Shortcuts

Training Tricks

Lightning implements various tricks to help during training

Accumulate gradients

Accumulated gradients runs K small batches of size N before doing a backwards pass. The effect is a large effective batch size of size KxN.

See also

Trainer

# DEFAULT (ie: no accumulated grads)
trainer = Trainer(accumulate_grad_batches=1)

Gradient Clipping

Gradient clipping may be enabled to avoid exploding gradients. Specifically, this will clip the gradient norm computed over all model parameters together.

See also

Trainer

# DEFAULT (ie: don't clip)
trainer = Trainer(gradient_clip_val=0)

# clip gradients with norm above 0.5
trainer = Trainer(gradient_clip_val=0.5)

Auto scaling of batch size

Auto scaling of batch size may be enabled to find the largest batch size that fits into memory. Larger batch size often yields better estimates of gradients, but may also result in longer training time.

See also

Trainer

# DEFAULT (ie: don't scale batch size automatically)
trainer = Trainer(auto_scale_batch_size=None)

# Autoscale batch size
trainer = Trainer(auto_scale_batch_size=None|'power'|'binsearch')

Currently, this feature supports two modes ‘power’ scaling and ‘binsearch’ scaling. In ‘power’ scaling, starting from a batch size of 1 keeps doubling the batch size until an out-of-memory (OOM) error is encountered. Setting the argument to ‘binsearch’ continues to finetune the batch size by performing a binary search.

Note

This feature expects that a batch_size field in the hparams of your model, i.e., model.hparams.batch_size should exist and will be overridden by the results of this algorithm.
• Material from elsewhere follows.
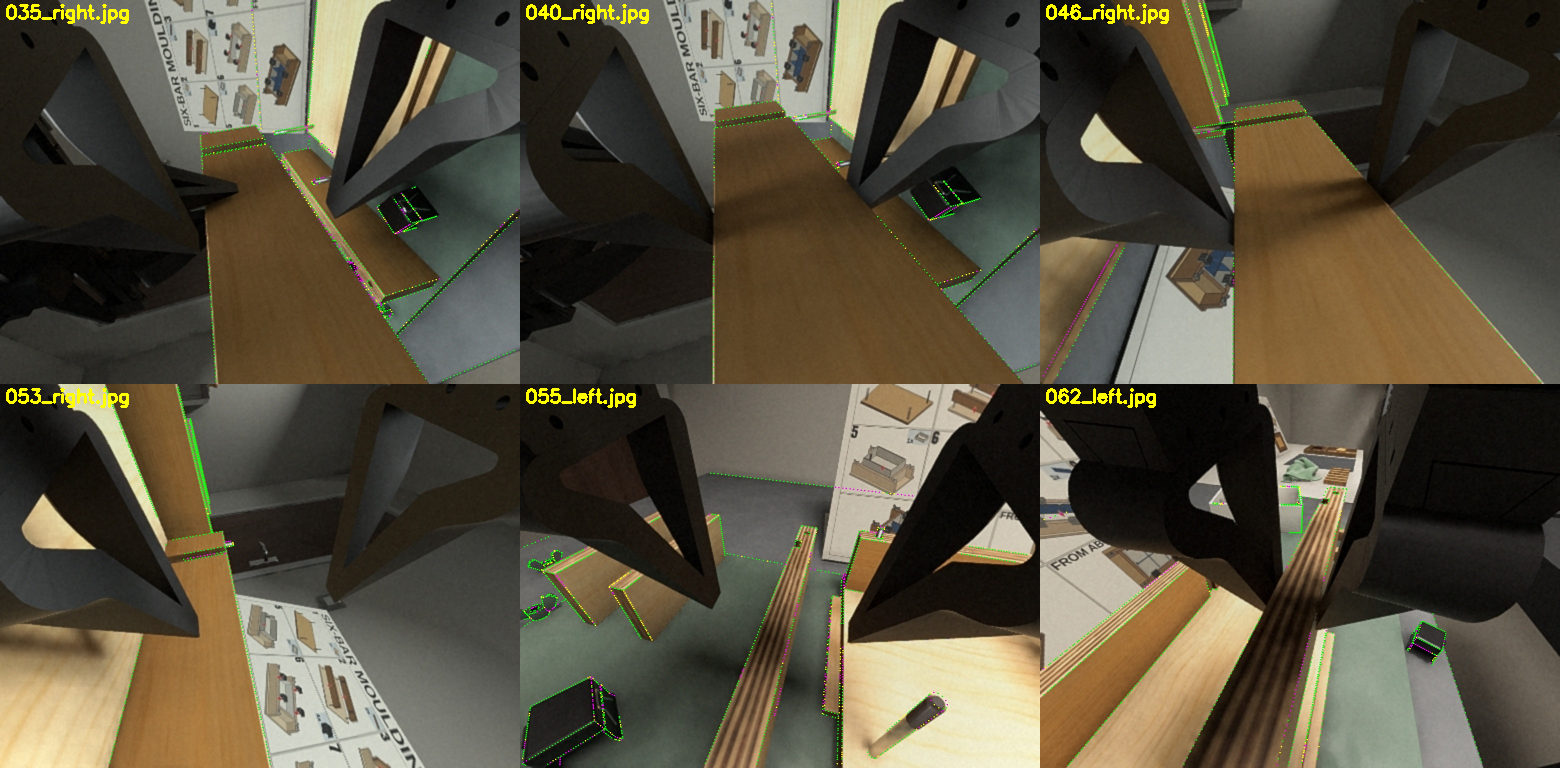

Additionally, your train_dataloader() method should depend on this field for this feature to work i.e.

def train_dataloader(self):
    return DataLoader(train_dataset, batch_size=self.hparams.batch_size)

Warning

Due to these constraints, this features does NOT work when passing dataloaders directly to .fit().

The scaling algorithm has a number of parameters that the user can control by invoking the trainer method .scale_batch_size themself (see description below).

# Use default in trainer construction
trainer = Trainer()

# Invoke method
new_batch_size = trainer.scale_batch_size(model, ...)

# Override old batch size
model.hparams.batch_size = new_batch_size

# Fit as normal
trainer.fit(model)
The algorithm in short works by:
  1. Dumping the current state of the model and trainer

  2. Iteratively until convergence or maximum number of tries max_trials (default 25) has been reached:
    • Call fit() method of trainer. This evaluates steps_per_trial (default 3) number of training steps. Each training step can trigger an OOM error if the tensors (training batch, weights, gradients ect.) allocated during the steps have a too large memory footprint.

    • If an OOM error is encountered, decrease batch size else increase it. How much the batch size is increased/decreased is determined by the choosen stratrgy.

  3. The found batch size is saved to model.hparams.batch_size

  4. Restore the initial state of model and trainer

class pytorch_lightning.trainer.training_tricks.TrainerTrainingTricksMixin[source]

Bases: abc.ABC

abstract fit(*args)[source]

Warning: this is just empty shell for code implemented in other class.

abstract get_model()[source]

Warning: this is just empty shell for code implemented in other class.

abstract restore(*args)[source]

Warning: this is just empty shell for code implemented in other class.

abstract save_checkpoint(*args)[source]

Warning: this is just empty shell for code implemented in other class.

scale_batch_size(model, mode='power', steps_per_trial=3, init_val=2, max_trials=25, batch_arg_name='batch_size')[source]

Will iteratively try to find the largest batch size for a given model that does not give an out of memory (OOM) error.

Parameters
  • model (LightningModule) – Model to fit.

  • mode (str) – string setting the search mode. Either power or binsearch. If mode is power we keep multiplying the batch size by 2, until we get an OOM error. If mode is ‘binsearch’, we will initially also keep multiplying by 2 and after encountering an OOM error do a binary search between the last successful batch size and the batch size that failed.

  • steps_per_trial (int) – number of steps to run with a given batch size. Idealy 1 should be enough to test if a OOM error occurs, however in practise a few are needed

  • init_val (int) – initial batch size to start the search with

  • max_trials (int) – max number of increase in batch size done before algorithm is terminated

Warning

Batch size finder is not supported for DDP yet, it is coming soon.